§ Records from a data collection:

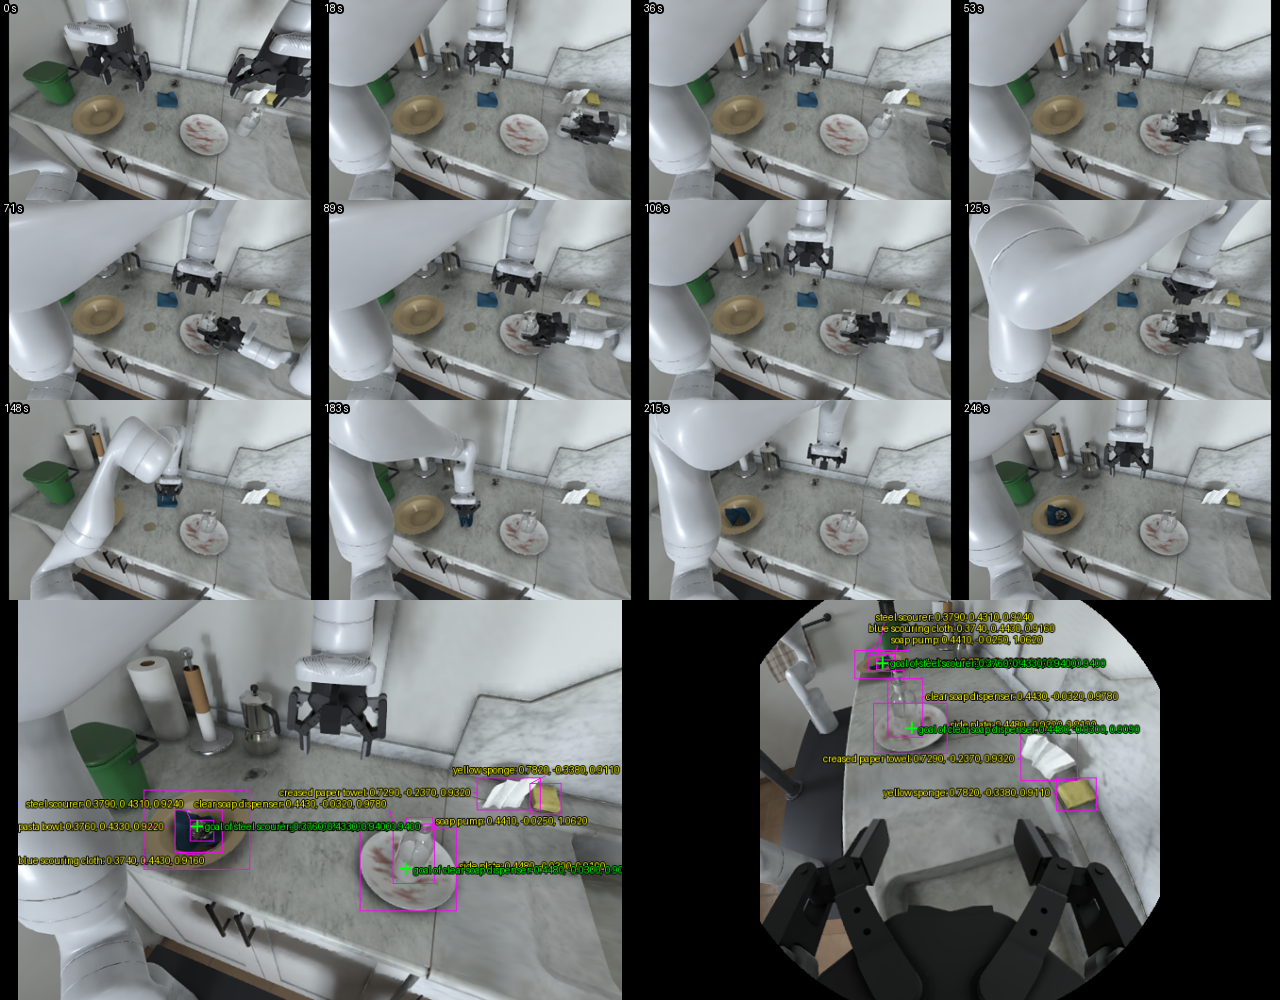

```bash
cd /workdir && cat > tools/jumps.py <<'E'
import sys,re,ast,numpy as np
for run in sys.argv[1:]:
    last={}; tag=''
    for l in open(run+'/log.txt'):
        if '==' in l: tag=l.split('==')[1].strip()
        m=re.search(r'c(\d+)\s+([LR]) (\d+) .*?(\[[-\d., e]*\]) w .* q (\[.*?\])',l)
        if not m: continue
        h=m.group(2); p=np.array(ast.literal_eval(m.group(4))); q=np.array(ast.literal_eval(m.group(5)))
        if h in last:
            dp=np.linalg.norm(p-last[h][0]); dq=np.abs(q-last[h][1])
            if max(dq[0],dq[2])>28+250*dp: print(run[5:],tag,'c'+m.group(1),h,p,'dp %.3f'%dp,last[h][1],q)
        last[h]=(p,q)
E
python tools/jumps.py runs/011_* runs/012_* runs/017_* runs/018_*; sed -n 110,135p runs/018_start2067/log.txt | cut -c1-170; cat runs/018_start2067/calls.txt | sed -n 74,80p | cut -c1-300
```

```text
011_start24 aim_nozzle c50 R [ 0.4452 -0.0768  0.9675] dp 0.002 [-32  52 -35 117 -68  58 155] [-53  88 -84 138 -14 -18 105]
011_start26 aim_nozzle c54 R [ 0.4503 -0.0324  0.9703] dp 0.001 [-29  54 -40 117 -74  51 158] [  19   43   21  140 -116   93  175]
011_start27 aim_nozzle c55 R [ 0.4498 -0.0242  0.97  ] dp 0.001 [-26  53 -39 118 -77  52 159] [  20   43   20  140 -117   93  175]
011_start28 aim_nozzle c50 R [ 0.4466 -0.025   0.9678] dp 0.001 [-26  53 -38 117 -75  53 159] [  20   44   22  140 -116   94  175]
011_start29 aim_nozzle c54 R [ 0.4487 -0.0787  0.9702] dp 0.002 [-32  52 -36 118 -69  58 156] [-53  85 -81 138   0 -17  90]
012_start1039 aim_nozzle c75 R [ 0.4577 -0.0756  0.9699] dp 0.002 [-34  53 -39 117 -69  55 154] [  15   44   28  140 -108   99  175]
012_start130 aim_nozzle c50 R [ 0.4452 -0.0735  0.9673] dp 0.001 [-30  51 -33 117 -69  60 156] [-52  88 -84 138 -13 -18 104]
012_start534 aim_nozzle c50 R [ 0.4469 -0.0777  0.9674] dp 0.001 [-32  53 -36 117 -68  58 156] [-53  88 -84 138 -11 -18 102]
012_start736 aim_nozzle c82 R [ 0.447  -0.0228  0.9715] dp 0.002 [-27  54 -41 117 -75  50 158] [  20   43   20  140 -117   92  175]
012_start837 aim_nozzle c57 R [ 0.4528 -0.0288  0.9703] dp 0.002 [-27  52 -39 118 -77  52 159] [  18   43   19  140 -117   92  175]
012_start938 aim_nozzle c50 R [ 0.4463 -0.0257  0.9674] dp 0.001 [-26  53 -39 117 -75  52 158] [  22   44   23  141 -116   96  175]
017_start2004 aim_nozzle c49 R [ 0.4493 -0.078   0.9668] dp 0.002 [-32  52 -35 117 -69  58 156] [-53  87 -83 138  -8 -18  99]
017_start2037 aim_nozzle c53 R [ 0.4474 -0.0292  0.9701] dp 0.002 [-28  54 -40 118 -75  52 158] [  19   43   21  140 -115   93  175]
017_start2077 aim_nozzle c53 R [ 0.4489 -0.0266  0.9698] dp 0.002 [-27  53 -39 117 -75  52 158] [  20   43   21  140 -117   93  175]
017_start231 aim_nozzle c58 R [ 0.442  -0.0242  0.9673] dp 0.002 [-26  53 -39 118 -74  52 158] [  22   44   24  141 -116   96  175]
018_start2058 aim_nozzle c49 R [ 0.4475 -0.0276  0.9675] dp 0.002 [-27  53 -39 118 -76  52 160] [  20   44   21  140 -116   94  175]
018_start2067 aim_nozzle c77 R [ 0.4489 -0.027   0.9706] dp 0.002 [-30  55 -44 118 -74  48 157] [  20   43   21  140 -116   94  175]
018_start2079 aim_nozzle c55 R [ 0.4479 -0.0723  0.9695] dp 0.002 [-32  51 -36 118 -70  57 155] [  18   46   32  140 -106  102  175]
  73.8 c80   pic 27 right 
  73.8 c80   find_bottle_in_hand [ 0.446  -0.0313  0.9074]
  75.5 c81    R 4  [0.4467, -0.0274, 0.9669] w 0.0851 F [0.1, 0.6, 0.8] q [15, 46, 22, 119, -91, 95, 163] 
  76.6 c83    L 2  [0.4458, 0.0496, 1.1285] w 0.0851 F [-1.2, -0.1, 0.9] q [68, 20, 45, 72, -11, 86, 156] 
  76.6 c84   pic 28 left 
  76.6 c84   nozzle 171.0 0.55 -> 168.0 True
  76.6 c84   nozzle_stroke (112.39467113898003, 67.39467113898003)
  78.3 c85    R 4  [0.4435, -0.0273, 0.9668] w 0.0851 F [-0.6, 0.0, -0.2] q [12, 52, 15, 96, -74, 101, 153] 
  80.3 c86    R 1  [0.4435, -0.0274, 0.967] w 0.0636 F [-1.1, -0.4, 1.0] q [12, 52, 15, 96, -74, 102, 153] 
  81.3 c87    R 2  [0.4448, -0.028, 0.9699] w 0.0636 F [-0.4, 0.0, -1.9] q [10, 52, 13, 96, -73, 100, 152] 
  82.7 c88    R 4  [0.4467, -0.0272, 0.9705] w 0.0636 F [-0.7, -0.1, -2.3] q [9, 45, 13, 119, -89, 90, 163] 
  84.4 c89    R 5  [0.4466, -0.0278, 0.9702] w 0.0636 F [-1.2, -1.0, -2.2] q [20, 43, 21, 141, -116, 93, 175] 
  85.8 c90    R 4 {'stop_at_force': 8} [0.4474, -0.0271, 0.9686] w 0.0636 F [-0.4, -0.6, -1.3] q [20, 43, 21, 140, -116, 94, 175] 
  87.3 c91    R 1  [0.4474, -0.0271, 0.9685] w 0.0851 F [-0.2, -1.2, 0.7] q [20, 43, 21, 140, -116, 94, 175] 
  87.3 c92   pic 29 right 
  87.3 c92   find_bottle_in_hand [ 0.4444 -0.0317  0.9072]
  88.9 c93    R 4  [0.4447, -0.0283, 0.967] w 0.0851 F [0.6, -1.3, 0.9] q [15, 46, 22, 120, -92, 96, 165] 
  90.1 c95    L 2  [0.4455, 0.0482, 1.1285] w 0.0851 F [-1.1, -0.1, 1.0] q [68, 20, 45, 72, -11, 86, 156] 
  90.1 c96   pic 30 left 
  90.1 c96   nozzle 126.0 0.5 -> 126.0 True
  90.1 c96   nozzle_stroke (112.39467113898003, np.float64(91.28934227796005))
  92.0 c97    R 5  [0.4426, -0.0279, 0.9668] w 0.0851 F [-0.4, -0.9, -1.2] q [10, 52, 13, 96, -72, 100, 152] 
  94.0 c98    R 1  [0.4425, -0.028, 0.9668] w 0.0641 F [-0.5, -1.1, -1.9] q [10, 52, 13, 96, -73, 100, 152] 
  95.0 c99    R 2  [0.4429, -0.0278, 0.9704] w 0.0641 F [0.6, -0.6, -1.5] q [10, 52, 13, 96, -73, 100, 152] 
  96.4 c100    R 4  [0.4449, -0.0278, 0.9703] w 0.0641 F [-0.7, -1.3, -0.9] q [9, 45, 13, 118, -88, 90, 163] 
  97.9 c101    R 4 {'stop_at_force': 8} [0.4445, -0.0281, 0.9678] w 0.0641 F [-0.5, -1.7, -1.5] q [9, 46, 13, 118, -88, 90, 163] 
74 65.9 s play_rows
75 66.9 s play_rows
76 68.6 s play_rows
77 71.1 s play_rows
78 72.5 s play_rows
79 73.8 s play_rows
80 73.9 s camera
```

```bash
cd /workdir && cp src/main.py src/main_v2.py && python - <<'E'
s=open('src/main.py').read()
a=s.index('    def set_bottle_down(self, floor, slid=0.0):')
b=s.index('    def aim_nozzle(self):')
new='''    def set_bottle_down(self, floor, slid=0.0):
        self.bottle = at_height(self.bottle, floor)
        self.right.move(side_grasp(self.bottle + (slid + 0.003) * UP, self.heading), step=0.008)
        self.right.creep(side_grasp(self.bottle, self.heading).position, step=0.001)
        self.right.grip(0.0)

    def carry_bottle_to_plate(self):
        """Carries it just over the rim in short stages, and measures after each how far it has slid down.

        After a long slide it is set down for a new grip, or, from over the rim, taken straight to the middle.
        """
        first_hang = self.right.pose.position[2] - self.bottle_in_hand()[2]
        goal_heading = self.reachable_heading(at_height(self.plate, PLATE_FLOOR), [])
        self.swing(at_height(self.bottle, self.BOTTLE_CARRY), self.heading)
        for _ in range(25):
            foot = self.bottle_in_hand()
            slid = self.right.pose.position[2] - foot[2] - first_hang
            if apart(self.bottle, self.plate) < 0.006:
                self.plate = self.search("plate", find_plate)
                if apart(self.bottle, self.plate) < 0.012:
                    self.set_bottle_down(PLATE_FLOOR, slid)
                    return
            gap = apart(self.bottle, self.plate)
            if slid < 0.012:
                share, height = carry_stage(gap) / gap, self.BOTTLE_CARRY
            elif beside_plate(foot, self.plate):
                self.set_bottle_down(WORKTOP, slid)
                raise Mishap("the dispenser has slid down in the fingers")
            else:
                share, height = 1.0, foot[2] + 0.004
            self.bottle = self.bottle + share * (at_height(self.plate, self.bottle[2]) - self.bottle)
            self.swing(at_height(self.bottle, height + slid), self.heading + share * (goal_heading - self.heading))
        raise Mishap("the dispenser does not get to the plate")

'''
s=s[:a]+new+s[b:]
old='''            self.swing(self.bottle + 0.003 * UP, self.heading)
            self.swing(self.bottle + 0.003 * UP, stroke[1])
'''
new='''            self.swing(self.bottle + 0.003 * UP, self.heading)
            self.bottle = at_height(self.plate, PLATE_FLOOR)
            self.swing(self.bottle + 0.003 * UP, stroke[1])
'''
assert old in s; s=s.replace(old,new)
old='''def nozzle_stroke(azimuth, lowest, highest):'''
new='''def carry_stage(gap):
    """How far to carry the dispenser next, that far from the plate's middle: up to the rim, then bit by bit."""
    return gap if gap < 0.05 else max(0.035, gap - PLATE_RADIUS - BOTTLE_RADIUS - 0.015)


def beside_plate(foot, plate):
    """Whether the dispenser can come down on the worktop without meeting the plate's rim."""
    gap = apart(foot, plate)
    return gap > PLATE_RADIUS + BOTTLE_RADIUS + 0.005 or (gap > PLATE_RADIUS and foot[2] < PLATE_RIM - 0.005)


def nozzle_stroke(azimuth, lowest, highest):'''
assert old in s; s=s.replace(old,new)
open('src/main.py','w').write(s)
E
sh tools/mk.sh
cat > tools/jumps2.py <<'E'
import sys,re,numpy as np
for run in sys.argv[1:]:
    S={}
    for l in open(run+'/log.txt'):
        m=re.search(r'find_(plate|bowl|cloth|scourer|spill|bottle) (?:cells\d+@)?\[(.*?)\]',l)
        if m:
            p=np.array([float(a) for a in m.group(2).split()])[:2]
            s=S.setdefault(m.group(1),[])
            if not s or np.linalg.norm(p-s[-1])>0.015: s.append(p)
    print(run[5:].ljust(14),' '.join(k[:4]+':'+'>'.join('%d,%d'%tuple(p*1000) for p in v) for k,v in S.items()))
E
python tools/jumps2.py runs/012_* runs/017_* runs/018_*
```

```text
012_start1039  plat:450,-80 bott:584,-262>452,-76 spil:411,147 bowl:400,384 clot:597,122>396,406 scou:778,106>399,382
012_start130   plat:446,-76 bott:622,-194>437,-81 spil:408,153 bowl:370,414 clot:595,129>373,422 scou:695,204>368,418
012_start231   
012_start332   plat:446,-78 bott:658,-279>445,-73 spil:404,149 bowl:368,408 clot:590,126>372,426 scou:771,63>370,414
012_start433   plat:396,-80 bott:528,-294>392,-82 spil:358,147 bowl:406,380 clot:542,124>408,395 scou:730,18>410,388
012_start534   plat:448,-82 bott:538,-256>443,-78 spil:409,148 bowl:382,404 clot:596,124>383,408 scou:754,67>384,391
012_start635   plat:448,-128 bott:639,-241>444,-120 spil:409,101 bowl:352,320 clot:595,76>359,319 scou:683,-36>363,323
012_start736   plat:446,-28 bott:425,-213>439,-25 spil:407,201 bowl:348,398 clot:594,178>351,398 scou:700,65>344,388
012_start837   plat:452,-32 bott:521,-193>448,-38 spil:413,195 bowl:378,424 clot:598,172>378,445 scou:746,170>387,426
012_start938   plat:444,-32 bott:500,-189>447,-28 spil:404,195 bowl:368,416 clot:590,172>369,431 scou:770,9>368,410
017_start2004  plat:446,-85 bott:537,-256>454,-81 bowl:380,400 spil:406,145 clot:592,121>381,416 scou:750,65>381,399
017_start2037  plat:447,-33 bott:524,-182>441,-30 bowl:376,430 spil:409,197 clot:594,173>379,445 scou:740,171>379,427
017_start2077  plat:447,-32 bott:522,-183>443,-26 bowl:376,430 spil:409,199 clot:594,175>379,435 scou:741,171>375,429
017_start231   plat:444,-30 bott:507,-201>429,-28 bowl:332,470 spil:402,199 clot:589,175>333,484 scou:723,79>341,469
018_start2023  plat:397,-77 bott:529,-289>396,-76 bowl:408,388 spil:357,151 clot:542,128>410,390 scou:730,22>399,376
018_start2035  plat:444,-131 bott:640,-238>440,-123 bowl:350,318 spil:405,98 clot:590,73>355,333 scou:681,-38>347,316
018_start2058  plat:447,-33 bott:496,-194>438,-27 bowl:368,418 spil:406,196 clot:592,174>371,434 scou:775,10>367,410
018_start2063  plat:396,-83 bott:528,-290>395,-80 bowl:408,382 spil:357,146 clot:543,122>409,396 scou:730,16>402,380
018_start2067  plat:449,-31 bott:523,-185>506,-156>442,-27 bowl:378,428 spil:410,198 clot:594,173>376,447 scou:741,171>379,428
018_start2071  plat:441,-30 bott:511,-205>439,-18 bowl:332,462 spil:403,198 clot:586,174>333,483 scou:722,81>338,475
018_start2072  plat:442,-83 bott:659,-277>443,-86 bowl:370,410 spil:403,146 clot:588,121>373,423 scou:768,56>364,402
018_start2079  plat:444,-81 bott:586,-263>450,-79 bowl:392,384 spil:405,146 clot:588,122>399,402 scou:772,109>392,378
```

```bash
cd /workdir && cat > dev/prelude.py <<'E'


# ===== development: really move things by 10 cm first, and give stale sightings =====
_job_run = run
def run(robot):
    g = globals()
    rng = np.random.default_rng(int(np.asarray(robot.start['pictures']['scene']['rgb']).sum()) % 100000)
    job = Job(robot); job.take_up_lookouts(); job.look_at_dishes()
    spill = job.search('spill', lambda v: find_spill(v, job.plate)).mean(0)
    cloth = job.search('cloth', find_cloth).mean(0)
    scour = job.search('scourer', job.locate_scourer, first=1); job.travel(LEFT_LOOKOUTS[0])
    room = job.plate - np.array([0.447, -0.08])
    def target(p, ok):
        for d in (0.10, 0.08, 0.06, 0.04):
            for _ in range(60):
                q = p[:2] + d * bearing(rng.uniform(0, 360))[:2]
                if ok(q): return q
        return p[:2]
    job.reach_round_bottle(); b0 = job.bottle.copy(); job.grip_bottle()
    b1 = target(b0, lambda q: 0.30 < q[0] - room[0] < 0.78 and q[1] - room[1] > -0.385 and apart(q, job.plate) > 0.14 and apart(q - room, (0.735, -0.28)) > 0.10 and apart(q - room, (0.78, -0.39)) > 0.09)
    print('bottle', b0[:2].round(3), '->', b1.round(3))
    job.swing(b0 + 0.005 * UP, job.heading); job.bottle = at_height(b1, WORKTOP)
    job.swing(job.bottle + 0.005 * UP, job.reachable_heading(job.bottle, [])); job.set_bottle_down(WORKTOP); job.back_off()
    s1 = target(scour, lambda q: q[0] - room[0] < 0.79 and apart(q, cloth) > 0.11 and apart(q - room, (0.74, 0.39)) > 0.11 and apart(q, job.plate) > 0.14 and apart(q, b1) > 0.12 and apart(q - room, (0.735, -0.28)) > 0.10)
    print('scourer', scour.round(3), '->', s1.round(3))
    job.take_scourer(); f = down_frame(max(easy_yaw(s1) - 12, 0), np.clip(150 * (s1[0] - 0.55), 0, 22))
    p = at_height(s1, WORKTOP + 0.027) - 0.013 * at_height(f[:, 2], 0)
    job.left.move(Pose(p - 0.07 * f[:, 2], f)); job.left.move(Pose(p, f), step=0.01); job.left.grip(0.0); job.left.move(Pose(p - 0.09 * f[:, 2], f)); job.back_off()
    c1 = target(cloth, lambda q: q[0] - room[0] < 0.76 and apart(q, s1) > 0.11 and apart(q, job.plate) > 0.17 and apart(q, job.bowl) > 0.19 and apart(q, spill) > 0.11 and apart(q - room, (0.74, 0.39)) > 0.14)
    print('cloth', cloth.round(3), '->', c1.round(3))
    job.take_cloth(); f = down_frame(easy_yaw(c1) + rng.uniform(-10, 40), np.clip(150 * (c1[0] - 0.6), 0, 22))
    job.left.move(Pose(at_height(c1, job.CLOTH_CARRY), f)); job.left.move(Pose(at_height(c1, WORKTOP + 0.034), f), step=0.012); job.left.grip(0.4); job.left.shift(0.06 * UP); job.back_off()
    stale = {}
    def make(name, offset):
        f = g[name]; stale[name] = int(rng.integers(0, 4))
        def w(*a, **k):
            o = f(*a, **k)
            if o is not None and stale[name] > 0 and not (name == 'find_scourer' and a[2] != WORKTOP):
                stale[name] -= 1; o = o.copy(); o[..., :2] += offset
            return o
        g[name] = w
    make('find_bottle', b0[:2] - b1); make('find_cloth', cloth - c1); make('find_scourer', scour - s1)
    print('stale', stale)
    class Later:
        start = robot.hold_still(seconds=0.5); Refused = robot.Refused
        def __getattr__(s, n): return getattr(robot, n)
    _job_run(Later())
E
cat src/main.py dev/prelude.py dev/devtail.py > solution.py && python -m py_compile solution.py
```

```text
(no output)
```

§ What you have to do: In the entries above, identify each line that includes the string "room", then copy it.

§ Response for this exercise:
    room = job.plate - np.array([0.447, -0.08])
    b1 = target(b0, lambda q: 0.30 < q[0] - room[0] < 0.78 and q[1] - room[1] > -0.385 and apart(q, job.plate) > 0.14 and apart(q - room, (0.735, -0.28)) > 0.10 and apart(q - room, (0.78, -0.39)) > 0.09)
    s1 = target(scour, lambda q: q[0] - room[0] < 0.79 and apart(q, cloth) > 0.11 and apart(q - room, (0.74, 0.39)) > 0.11 and apart(q, job.plate) > 0.14 and apart(q, b1) > 0.12 and apart(q - room, (0.735, -0.28)) > 0.10)
    c1 = target(cloth, lambda q: q[0] - room[0] < 0.76 and apart(q, s1) > 0.11 and apart(q, job.plate) > 0.17 and apart(q, job.bowl) > 0.19 and apart(q, spill) > 0.11 and apart(q - room, (0.74, 0.39)) > 0.14)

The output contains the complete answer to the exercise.